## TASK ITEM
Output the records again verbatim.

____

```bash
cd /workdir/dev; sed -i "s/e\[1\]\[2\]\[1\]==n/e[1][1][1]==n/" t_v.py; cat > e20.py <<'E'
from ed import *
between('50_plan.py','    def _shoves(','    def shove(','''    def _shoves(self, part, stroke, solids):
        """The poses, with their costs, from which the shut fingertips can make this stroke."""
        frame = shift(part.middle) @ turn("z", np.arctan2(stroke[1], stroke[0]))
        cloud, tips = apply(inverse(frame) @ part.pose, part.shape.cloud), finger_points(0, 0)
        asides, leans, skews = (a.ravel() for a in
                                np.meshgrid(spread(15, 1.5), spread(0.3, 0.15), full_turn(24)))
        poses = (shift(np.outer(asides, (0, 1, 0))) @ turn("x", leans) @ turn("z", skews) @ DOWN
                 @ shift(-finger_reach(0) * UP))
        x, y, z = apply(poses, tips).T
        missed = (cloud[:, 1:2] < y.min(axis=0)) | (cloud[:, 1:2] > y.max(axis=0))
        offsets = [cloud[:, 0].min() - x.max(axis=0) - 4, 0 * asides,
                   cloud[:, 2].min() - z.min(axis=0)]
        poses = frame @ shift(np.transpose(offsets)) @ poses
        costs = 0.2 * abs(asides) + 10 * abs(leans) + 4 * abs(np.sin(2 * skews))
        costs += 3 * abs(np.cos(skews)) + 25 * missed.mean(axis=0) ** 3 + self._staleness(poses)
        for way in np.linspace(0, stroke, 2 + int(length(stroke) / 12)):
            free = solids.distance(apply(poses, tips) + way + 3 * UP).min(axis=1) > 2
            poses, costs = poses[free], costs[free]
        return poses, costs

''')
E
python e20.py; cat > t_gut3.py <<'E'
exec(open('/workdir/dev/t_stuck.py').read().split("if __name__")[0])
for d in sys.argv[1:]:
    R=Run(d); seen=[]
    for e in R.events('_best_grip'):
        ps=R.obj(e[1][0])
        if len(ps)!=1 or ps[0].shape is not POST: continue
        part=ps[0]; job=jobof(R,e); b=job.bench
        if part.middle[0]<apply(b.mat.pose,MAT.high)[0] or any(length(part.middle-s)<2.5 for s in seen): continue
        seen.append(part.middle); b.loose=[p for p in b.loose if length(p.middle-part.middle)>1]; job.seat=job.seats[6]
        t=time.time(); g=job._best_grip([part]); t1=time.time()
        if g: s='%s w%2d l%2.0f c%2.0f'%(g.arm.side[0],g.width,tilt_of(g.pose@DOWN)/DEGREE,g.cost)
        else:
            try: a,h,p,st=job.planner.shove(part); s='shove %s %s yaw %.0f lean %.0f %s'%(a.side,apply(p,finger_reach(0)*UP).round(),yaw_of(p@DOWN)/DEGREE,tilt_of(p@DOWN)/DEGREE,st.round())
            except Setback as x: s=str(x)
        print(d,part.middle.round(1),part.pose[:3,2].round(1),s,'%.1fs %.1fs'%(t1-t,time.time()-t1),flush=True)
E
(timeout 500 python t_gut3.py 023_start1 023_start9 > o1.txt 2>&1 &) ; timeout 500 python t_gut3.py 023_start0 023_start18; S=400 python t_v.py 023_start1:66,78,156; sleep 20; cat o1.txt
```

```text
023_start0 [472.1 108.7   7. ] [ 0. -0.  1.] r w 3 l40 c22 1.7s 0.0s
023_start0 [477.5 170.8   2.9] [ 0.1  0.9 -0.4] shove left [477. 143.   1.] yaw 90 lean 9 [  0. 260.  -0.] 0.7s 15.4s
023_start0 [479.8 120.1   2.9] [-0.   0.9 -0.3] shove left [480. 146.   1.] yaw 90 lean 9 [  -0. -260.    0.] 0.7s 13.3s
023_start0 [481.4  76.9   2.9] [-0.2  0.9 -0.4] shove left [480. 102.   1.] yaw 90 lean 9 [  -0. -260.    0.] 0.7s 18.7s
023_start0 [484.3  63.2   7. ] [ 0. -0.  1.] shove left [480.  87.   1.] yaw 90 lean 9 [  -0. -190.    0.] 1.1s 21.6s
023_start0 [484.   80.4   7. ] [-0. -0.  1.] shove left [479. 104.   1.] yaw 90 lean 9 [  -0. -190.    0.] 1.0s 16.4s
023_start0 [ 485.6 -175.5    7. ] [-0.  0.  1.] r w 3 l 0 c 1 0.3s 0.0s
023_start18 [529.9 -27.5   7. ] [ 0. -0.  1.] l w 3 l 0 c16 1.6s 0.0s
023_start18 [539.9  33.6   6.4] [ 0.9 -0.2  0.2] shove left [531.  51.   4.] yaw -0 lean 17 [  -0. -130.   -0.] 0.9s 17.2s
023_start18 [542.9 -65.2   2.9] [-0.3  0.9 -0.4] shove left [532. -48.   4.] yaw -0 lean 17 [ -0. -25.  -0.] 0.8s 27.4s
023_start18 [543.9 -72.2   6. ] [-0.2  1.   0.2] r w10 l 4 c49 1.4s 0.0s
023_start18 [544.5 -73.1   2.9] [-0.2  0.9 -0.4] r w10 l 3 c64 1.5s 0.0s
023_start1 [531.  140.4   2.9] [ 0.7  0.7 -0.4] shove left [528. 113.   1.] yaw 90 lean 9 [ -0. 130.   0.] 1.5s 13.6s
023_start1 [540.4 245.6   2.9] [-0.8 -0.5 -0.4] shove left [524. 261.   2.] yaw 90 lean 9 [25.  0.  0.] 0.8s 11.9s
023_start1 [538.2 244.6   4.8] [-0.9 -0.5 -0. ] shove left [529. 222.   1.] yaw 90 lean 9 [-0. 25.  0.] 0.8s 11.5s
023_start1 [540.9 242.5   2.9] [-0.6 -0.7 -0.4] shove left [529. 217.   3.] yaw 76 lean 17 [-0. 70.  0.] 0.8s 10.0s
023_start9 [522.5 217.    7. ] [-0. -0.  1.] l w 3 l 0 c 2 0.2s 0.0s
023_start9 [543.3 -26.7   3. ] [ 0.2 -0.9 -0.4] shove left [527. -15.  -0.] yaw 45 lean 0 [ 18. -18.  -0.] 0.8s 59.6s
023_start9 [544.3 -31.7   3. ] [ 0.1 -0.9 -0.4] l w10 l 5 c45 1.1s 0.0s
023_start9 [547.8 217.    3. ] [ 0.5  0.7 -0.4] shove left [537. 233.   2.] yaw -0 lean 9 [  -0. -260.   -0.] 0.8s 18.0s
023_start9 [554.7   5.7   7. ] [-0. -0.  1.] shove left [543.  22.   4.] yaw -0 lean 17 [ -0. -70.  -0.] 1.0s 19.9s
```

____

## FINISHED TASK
```bash
cd /workdir/dev; sed -i "s/e\[1\]\[2\]\[1\]==n/e[1][1][1]==n/" t_v.py; cat > e20.py <<'E'
from ed import *
between('50_plan.py','    def _shoves(','    def shove(','''    def _shoves(self, part, stroke, solids):
        """The poses, with their costs, from which the shut fingertips can make this stroke."""
        frame = shift(part.middle) @ turn("z", np.arctan2(stroke[1], stroke[0]))
        cloud, tips = apply(inverse(frame) @ part.pose, part.shape.cloud), finger_points(0, 0)
        asides, leans, skews = (a.ravel() for a in
                                np.meshgrid(spread(15, 1.5), spread(0.3, 0.15), full_turn(24)))
        poses = (shift(np.outer(asides, (0, 1, 0))) @ turn("x", leans) @ turn("z", skews) @ DOWN
                 @ shift(-finger_reach(0) * UP))
        x, y, z = apply(poses, tips).T
        missed = (cloud[:, 1:2] < y.min(axis=0)) | (cloud[:, 1:2] > y.max(axis=0))
        offsets = [cloud[:, 0].min() - x.max(axis=0) - 4, 0 * asides,
                   cloud[:, 2].min() - z.min(axis=0)]
        poses = frame @ shift(np.transpose(offsets)) @ poses
        costs = 0.2 * abs(asides) + 10 * abs(leans) + 4 * abs(np.sin(2 * skews))
        costs += 3 * abs(np.cos(skews)) + 25 * missed.mean(axis=0) ** 3 + self._staleness(poses)
        for way in np.linspace(0, stroke, 2 + int(length(stroke) / 12)):
            free = solids.distance(apply(poses, tips) + way + 3 * UP).min(axis=1) > 2
            poses, costs = poses[free], costs[free]
        return poses, costs

''')
E
python e20.py; cat > t_gut3.py <<'E'
exec(open('/workdir/dev/t_stuck.py').read().split("if __name__")[0])
for d in sys.argv[1:]:
    R=Run(d); seen=[]
    for e in R.events('_best_grip'):
        ps=R.obj(e[1][0])
        if len(ps)!=1 or ps[0].shape is not POST: continue
        part=ps[0]; job=jobof(R,e); b=job.bench
        if part.middle[0]<apply(b.mat.pose,MAT.high)[0] or any(length(part.middle-s)<2.5 for s in seen): continue
        seen.append(part.middle); b.loose=[p for p in b.loose if length(p.middle-part.middle)>1]; job.seat=job.seats[6]
        t=time.time(); g=job._best_grip([part]); t1=time.time()
        if g: s='%s w%2d l%2.0f c%2.0f'%(g.arm.side[0],g.width,tilt_of(g.pose@DOWN)/DEGREE,g.cost)
        else:
            try: a,h,p,st=job.planner.shove(part); s='shove %s %s yaw %.0f lean %.0f %s'%(a.side,apply(p,finger_reach(0)*UP).round(),yaw_of(p@DOWN)/DEGREE,tilt_of(p@DOWN)/DEGREE,st.round())
            except Setback as x: s=str(x)
        print(d,part.middle.round(1),part.pose[:3,2].round(1),s,'%.1fs %.1fs'%(t1-t,time.time()-t1),flush=True)
E
(timeout 500 python t_gut3.py 023_start1 023_start9 > o1.txt 2>&1 &) ; timeout 500 python t_gut3.py 023_start0 023_start18; S=400 python t_v.py 023_start1:66,78,156; sleep 20; cat o1.txt
```

```text
023_start0 [472.1 108.7   7. ] [ 0. -0.  1.] r w 3 l40 c22 1.7s 0.0s
023_start0 [477.5 170.8   2.9] [ 0.1  0.9 -0.4] shove left [477. 143.   1.] yaw 90 lean 9 [  0. 260.  -0.] 0.7s 15.4s
023_start0 [479.8 120.1   2.9] [-0.   0.9 -0.3] shove left [480. 146.   1.] yaw 90 lean 9 [  -0. -260.    0.] 0.7s 13.3s
023_start0 [481.4  76.9   2.9] [-0.2  0.9 -0.4] shove left [480. 102.   1.] yaw 90 lean 9 [  -0. -260.    0.] 0.7s 18.7s
023_start0 [484.3  63.2   7. ] [ 0. -0.  1.] shove left [480.  87.   1.] yaw 90 lean 9 [  -0. -190.    0.] 1.1s 21.6s
023_start0 [484.   80.4   7. ] [-0. -0.  1.] shove left [479. 104.   1.] yaw 90 lean 9 [  -0. -190.    0.] 1.0s 16.4s
023_start0 [ 485.6 -175.5    7. ] [-0.  0.  1.] r w 3 l 0 c 1 0.3s 0.0s
023_start18 [529.9 -27.5   7. ] [ 0. -0.  1.] l w 3 l 0 c16 1.6s 0.0s
023_start18 [539.9  33.6   6.4] [ 0.9 -0.2  0.2] shove left [531.  51.   4.] yaw -0 lean 17 [  -0. -130.   -0.] 0.9s 17.2s
023_start18 [542.9 -65.2   2.9] [-0.3  0.9 -0.4] shove left [532. -48.   4.] yaw -0 lean 17 [ -0. -25.  -0.] 0.8s 27.4s
023_start18 [543.9 -72.2   6. ] [-0.2  1.   0.2] r w10 l 4 c49 1.4s 0.0s
023_start18 [544.5 -73.1   2.9] [-0.2  0.9 -0.4] r w10 l 3 c64 1.5s 0.0s
023_start1 [531.  140.4   2.9] [ 0.7  0.7 -0.4] shove left [528. 113.   1.] yaw 90 lean 9 [ -0. 130.   0.] 1.5s 13.6s
023_start1 [540.4 245.6   2.9] [-0.8 -0.5 -0.4] shove left [524. 261.   2.] yaw 90 lean 9 [25.  0.  0.] 0.8s 11.9s
023_start1 [538.2 244.6   4.8] [-0.9 -0.5 -0. ] shove left [529. 222.   1.] yaw 90 lean 9 [-0. 25.  0.] 0.8s 11.5s
023_start1 [540.9 242.5   2.9] [-0.6 -0.7 -0.4] shove left [529. 217.   3.] yaw 76 lean 17 [-0. 70.  0.] 0.8s 10.0s
023_start9 [522.5 217.    7. ] [-0. -0.  1.] l w 3 l 0 c 2 0.2s 0.0s
023_start9 [543.3 -26.7   3. ] [ 0.2 -0.9 -0.4] shove left [527. -15.  -0.] yaw 45 lean 0 [ 18. -18.  -0.] 0.8s 59.6s
023_start9 [544.3 -31.7   3. ] [ 0.1 -0.9 -0.4] l w10 l 5 c45 1.1s 0.0s
023_start9 [547.8 217.    3. ] [ 0.5  0.7 -0.4] shove left [537. 233.   2.] yaw -0 lean 9 [  -0. -260.   -0.] 0.8s 18.0s
023_start9 [554.7   5.7   7. ] [-0. -0.  1.] shove left [543.  22.   4.] yaw -0 lean 17 [ -0. -70.  -0.] 1.0s 19.9s
```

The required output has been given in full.